Dans la tête de Florence Foresti

Télévision L’humoriste a écrit et réalisé sa première série. Elle s’y met en scène, sans fard, avec un peu d’autodérision... et beaucoup d’interrogations.

Publié le
Lundi 3 Octobre 2022
Désordres, Canal Plus, 21 h 10

Une semaine sur deux, la fille de Florence part chez son père. Et cette résidence alternée la laisse seule avec son chien et ses angoisses. La vie pourrait être chouette, puisque cette semaine offre un peu de liberté à la comédienne. Mais ce n’est pas le cas : même si des virées déjantées avec ses copines Julia (Anouk Féral) et Manue (Laetitia Vercken) et son agente Béatrice (Béatrice Facquer) ont ponctuellement lieu, la solitude renvoie Florence (Florence Foresti) à ses angoisses de mort, ses attaques de panique, mais aussi au temps qui passe, à l’écriture du spectacle en cours qui avance plutôt doucement. En huit épisodes, Florence Foresti dresse le portrait d’une femme de près de 50 ans, elle-même, en proie à des doutes existentiels. Cette mini­série connaît quelques moments de pure comédie mais on n’est pas, et c’est assumé, dans le pur délire d’Éric Judor et de son  Platane ou dans l’autodérision de Blanche Gardin avec la Meilleure Version de moi-même. Florence Foresti prend à son compte une certaine gravité et rend un hommage appuyé aux séries qui l’ont bercée, comme Sex and the City ou Seinfeld.

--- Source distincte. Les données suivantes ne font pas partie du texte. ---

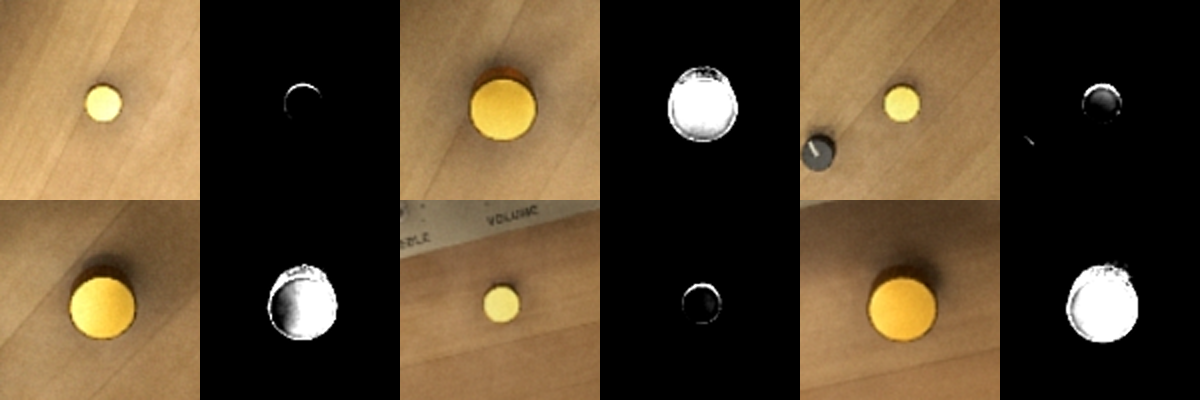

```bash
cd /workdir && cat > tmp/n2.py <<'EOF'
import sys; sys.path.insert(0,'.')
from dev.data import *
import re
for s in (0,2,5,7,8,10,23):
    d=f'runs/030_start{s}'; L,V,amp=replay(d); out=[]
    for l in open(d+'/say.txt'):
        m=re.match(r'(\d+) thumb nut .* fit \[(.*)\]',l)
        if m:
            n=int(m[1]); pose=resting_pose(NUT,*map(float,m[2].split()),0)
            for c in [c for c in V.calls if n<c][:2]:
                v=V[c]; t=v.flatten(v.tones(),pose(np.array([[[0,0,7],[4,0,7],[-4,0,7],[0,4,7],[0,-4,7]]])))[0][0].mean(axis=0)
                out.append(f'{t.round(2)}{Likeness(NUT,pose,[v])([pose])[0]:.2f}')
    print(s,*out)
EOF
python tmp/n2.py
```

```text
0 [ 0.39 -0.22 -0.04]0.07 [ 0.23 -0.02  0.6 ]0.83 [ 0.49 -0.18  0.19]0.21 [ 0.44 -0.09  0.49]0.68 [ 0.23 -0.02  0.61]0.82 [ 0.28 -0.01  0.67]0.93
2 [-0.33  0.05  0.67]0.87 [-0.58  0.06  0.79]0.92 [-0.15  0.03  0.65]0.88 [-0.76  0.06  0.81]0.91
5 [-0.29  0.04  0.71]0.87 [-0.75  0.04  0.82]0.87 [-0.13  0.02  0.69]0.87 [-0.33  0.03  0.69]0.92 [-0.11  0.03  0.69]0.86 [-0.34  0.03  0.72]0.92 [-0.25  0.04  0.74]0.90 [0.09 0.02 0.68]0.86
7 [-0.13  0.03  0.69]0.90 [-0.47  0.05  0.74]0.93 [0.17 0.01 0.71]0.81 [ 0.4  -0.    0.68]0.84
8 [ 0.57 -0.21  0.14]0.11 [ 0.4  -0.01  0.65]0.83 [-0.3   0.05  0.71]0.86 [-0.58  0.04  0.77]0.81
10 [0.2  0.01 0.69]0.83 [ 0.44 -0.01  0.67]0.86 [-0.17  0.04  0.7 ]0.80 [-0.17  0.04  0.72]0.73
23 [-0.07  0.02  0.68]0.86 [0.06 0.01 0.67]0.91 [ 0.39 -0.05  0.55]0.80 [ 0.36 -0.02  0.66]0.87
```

Des amies, des coups de cœur et des angoisses

Car ce que conte  Désordres, c’est justement une espèce de grand point d’interrogation devant la vie. Florence, le personnage autofictif, est-elle encore capable d’écrire ? De charmer les hommes qui lui plaisent ? Comment surmonter que son corps ne soit plus celui d’une femme de 20 ans alors qu’elle a encore envie de séduire, y compris des hommes jeunes ? À quels types de rôles peut encore prétendre une comédienne de son âge ? Quand se bousculent toutes ces pensées et qu’elle se retrouve seule, Florence flippe. À mort, et ce n’est pas qu’une expression : elle a vraiment le sentiment qu’elle va périr dans l’heure. Les pompiers de Paris la connaissent d’ailleurs très bien. La mort et l’angoisse, la comédienne a choisi de leur donner un visage, celle d’un homme (Luc Antoni), en complet-veston maronnasse, qui s’invite chez elle. Florence n’est pourtant pas seule : elle a des amies chères, dont son agente, un coauteur dépressif (Clément Bresson), des fans, parfois sympathiques, d’autres encombrants, comme son voisin.

On rit souvent dans Désordres. Parce que le bagou et les mimiques de Florence Foresti sont assez irrésistibles, même si certaines scènes ne sont pas follement originales. Pour autant, ce rire n’est pas de connivence. La série interroge et bouscule, sans faire chavirer le navire, gentiment.